Description of key information

Hydrolysis = pH 9, 19 days at 25 °C, OECD 111, EU Method C.7, US EPA 161-1, Cook (1999)

Key value for chemical safety assessment

Half-life for hydrolysis:
19 d
at the temperature of:
25 °C

Additional information

In the key study (Cook 1999), the hydrolysis of the test material was investigated in a study conducted in accordance with the standardised guidelines OECD 111, EU Method C.7 and US EPA 161-1 under GLP conditions. The study was assigned a reliability score of 1 in accordance with the principles for assessing data quality as defined in Klimisch et al. (1997).

The rate and route of hydrolysis was studied at pH 5, 7, and 9 using [14C]radiolabelled material. The pseudo first-order rate constant was determined and used to calculate the half-life and DT90 of hydrolysis at pH 9. The second-order rate constant at pH 9 was calculated and used to predict degradation rates at various pH values, and degradates approaching or exceeding 10 % of applied radiocarbon were identified.

Samples (2 ng/mL) were incubated at 25 ± 1 °C and sampling times were 0, 1,3,6, 13,21, and 33 days after treatment. Additional samples were incubated at 50 °C and collected at 1 day after treatment (pH 9 only) and 7 days after treatment (pH 5, 7, and 9). All samples were analysed by reverse phase HPLC.

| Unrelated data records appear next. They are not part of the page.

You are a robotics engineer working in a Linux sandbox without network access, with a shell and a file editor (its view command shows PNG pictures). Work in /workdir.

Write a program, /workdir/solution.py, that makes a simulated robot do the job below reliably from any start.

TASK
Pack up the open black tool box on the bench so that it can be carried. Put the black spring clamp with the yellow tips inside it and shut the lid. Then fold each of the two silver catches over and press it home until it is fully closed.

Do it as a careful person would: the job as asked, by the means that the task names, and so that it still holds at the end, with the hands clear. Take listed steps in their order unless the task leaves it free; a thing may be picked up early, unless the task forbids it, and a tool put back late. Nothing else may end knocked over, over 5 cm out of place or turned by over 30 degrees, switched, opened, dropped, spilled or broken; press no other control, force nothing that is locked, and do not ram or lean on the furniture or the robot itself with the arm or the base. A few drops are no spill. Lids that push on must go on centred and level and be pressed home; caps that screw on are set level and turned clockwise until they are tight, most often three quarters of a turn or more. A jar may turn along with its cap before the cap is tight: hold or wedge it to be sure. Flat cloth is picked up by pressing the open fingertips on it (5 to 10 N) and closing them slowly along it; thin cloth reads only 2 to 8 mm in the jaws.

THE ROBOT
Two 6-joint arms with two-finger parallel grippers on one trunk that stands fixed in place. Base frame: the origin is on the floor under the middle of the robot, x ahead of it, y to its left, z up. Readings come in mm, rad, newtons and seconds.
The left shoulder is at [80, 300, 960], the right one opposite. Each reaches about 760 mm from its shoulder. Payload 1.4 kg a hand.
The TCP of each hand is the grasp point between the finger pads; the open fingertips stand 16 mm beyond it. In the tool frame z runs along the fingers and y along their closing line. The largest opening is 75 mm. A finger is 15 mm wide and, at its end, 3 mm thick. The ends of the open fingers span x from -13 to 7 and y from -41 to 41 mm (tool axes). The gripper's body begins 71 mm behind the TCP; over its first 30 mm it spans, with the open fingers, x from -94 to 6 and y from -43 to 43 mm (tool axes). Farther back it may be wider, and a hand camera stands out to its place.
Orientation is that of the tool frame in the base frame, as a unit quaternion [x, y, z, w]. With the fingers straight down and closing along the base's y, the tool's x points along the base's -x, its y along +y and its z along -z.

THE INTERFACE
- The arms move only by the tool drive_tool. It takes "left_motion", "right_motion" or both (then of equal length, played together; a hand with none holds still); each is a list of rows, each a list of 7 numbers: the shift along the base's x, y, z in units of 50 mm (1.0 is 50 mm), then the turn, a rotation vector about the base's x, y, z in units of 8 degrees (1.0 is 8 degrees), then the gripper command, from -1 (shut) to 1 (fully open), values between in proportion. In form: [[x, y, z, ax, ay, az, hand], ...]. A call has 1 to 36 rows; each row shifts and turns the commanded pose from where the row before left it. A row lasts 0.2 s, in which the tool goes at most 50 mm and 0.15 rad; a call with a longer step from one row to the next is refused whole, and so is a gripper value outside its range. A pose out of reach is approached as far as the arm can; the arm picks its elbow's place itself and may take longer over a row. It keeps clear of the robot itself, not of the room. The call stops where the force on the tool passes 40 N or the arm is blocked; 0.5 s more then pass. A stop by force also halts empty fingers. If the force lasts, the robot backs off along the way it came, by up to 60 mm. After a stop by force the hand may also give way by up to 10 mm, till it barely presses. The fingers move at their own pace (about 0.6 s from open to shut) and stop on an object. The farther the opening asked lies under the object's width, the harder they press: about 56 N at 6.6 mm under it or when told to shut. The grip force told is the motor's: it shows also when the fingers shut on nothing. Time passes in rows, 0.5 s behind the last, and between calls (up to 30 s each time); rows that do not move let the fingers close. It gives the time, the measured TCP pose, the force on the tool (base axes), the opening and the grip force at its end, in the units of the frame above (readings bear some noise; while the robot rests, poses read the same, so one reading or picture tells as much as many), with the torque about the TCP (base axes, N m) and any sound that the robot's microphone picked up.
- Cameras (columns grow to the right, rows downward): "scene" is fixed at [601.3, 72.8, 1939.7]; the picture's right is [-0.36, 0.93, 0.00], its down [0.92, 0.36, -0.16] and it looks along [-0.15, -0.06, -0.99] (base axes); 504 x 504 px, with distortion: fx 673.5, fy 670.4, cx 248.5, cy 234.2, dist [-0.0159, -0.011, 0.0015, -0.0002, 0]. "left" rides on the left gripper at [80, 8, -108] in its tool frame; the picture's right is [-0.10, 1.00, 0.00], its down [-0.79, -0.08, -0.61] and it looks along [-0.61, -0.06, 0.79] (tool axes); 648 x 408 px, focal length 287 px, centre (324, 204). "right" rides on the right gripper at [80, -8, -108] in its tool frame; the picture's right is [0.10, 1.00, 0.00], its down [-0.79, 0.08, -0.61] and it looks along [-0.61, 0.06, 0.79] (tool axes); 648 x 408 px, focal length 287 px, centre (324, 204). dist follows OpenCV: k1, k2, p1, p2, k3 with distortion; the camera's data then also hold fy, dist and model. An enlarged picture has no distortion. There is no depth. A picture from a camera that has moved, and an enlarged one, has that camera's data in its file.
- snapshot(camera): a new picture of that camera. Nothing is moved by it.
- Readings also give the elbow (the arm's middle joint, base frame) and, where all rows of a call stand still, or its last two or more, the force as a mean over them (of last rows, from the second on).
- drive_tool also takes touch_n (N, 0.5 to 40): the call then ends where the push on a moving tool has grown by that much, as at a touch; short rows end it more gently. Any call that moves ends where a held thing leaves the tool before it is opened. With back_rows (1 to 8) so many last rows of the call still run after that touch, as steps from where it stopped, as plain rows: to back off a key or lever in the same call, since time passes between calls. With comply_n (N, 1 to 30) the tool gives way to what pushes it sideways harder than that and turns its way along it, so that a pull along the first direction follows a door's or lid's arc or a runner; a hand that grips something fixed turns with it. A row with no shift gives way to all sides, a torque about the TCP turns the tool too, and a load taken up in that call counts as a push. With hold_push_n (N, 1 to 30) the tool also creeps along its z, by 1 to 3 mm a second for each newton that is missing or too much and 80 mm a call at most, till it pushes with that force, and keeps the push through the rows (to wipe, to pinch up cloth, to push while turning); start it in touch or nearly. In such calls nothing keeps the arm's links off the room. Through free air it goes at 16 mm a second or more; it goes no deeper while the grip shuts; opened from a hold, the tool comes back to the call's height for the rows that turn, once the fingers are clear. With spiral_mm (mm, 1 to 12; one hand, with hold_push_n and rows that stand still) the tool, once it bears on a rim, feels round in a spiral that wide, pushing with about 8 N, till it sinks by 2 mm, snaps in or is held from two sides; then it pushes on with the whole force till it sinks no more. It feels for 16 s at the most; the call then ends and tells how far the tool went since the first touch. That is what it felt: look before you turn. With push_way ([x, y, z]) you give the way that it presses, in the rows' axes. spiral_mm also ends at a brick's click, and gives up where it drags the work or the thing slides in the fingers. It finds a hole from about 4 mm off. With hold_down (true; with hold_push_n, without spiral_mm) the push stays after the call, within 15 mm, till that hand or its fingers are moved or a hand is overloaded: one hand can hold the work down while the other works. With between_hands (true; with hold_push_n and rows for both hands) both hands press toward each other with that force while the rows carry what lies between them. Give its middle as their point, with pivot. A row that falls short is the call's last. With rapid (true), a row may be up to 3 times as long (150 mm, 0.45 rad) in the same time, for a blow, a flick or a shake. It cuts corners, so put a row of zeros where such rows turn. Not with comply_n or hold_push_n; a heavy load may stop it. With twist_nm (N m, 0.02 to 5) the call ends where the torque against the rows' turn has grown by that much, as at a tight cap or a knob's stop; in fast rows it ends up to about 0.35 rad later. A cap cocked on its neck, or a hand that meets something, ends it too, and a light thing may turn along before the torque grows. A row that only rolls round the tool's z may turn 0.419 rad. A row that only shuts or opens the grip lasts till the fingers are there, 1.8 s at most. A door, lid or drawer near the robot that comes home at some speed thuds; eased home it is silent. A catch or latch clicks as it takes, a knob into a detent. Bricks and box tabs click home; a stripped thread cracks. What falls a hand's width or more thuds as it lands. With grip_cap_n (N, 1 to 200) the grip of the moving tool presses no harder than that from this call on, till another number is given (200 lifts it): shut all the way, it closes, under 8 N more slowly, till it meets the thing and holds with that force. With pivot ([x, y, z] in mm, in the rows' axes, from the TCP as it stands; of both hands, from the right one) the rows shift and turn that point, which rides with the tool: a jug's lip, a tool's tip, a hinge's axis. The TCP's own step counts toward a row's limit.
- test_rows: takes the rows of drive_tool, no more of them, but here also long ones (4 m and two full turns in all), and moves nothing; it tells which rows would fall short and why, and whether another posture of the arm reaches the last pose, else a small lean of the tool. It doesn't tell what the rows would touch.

The samples were sterile throughout the study and the pH for all samples was constant. Average material balance for kinetics samples ranged from 101.5 % at pH 9 to 103.3 % at pH 7.

The test material was degraded via base-catalysed hydrolysis. Following 7 days of incubation at 50 °C, it was stable to hydrolysis at pH 5 (93.7 % remaining), slightly hydrolysed at pH 7 (78.6 % remaining) and mostly hydrolysed at pH 9 (8.5 % remaining). At 25°C the test material was stable to hydrolysis at pH 5 and 7. Therefore, rate constants and observed half-life values were not calculated at these pH values. At pH 9, the pseudo-first order rate constant of the test material hydrolysis was 0.036 days^-1 giving half-life and DT90 values of 19 days and 64 days, respectively. The second-order rate constant of hydrolysis was 3600 days^-1 M^-1, giving predicted half-life values of 0.19 days at pH 11 to 1930 days at pH 7. At pH 9, the test material was hydrolysed to form urea, amine, amide, and difluorobenzoic acid forms of the parent material. The study met all required validity criteria.